Coraz bliżej nowej definicji gwałtu

1 miesiąc temu

Jedyna modyfikacja, jaką do uchwalonej przed miesiącem nowelizacji chciał wprowadzić Senat, miała wydłużyć vacatio legis ustawy z pół roku do roku. Poza tym senatorowie pozostawili nowelę w kształcie przyjętym przez Sejm. Posłowie, mimo rekomendacji komisji sejmowej, nie wyrazili zgody na tę korektę w ustawie.
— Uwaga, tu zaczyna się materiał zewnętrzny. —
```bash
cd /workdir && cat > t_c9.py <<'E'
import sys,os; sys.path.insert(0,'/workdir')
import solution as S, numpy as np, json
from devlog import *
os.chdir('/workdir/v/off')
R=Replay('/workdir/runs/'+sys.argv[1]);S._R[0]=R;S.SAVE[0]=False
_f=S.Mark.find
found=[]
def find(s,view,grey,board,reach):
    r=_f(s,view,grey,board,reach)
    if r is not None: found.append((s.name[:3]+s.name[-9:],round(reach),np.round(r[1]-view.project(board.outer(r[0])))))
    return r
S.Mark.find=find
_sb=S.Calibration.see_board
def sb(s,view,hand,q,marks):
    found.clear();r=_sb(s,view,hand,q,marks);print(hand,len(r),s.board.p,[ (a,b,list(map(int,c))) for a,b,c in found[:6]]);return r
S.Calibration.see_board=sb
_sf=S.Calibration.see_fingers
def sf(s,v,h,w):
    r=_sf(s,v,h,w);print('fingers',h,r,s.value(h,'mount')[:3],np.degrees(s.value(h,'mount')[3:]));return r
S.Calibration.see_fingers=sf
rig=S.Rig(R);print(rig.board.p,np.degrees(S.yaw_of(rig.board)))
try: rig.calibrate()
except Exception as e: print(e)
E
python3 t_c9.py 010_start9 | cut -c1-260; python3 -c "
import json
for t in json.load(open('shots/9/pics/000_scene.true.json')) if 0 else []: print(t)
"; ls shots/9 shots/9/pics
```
Za odrzuceniem poprawki Senatu zagłosowało 247 posłów, a 186 było przeciw. Teraz regulacjom przyjrzy się głowa państwa. – Jestem optymistką i sądzę, iż prezydent podpisze nowelizację. Tym bardziej iż środowisko PiS zagłosowało za tymi zmianami. Bardzo cieszę się, iż po tak długim procedowaniu i przy tak wielu adwersarzach najważniejsze rozwiązania pozostały w ustawie – mówi „Rz” współautorka nowych przepisów mec. Danuta Wawrowska.

Nowela, która trafi na biurko prezydenta, została zaproponowana przez posłanki i posłów koalicji rządzącej. Jej głównym założeniem jest zmiana przepisów dotyczących przestępstwa zgwałcenia. Zgodnie z obowiązującym brzmieniem art. 197 KK za gwałt uznaje się doprowadzenie do obcowania płciowego przemocą, groźbą bezprawną lub podstępem. Grozi za to od 2 do 12 lat pozbawienia wolności.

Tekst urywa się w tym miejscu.